Back in June, Intel laid out its plan for the future of the laptop. These "ultrabooks," as Intel thought it would be more appropriate to call them, had to become more like phones and tablets — more portable, more nimble, and unlike the ultraportables of past, more affordable. They had to be, well, more like Apple’s MacBook Air. However, Chipzilla did more than just present its vision: it provided a guiding light for those non-Apple manufacturers with a set of guidelines on how to create said ultrabooks and set up a $300 million dollar fund to provide the cash to set them on the right path.

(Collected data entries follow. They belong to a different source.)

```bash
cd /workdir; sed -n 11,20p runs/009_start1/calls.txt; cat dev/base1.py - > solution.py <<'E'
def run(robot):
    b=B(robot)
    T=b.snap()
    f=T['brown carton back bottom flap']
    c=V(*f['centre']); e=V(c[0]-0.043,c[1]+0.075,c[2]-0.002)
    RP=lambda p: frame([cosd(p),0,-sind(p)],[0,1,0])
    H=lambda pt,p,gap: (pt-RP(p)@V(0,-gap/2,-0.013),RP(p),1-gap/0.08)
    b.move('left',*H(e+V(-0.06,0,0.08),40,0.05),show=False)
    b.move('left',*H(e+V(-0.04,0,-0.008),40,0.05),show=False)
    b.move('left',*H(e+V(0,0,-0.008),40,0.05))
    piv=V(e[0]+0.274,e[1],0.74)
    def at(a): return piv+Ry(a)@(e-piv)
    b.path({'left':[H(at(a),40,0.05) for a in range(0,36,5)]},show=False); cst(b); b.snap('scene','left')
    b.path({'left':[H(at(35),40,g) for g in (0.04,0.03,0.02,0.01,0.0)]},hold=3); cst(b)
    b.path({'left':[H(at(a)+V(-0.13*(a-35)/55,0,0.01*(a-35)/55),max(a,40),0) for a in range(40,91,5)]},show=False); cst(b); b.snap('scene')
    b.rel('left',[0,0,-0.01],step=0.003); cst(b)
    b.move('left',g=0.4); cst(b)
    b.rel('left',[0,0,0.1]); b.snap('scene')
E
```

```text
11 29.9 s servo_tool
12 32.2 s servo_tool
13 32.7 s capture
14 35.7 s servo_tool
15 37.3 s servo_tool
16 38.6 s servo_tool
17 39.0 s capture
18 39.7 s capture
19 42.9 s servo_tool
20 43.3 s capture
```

Acer’s Aspire S3 is the first of those ultrabooks, and it has all the raw components to help achieve Intel’s vision of the future laptop. The .51-inch thick / 2.98-pound system’s got a speedy Core i5 processor, an SSD / hard drive combo to help wake it from sleep in two seconds flat, 4GB of DDR3 RAM, and a $900 price tag. With the help of Intel, the performance and price pieces have been put in place. But neither of those are the S3’s problems. Hit the break to find out exactly what I'm talking about and how the first ultrabook fares.

Hardware / design

Hardware / design

Everything from the greyish aluminum lid to the black hinge piece is reminiscent of Apple’s laptop

There’s no way Acer didn’t have a number of MacBook Airs in the lab when it came to designing the Aspire S3; everything from the greyish aluminum lid to the black hinge piece is reminiscent of Apple’s laptop. Yet, while one would assume that would make the system extremely attractive, the S3’s boxy frame and darker coloring are oddly reminiscent of a business laptop from the 1990s, meaning it can be a bit of an eyesore. However, my biggest complaint about the exterior of this system isn’t actually the design — it is the mismatched materials. While the lid is made of aluminum, Acer had to cut the metal from the rest of the chassis to bring down costs; the bezel, keyboard deck, and bottom panel are all made of a grey plastic that sounds rather hollow when tapped. The result is a system with a severe split personality — it can fool you into thinking it's well built when closed, but open the lid and put your hands on the palmrest and keyboard and you’re staring down hardware made from distinctly poorer materials.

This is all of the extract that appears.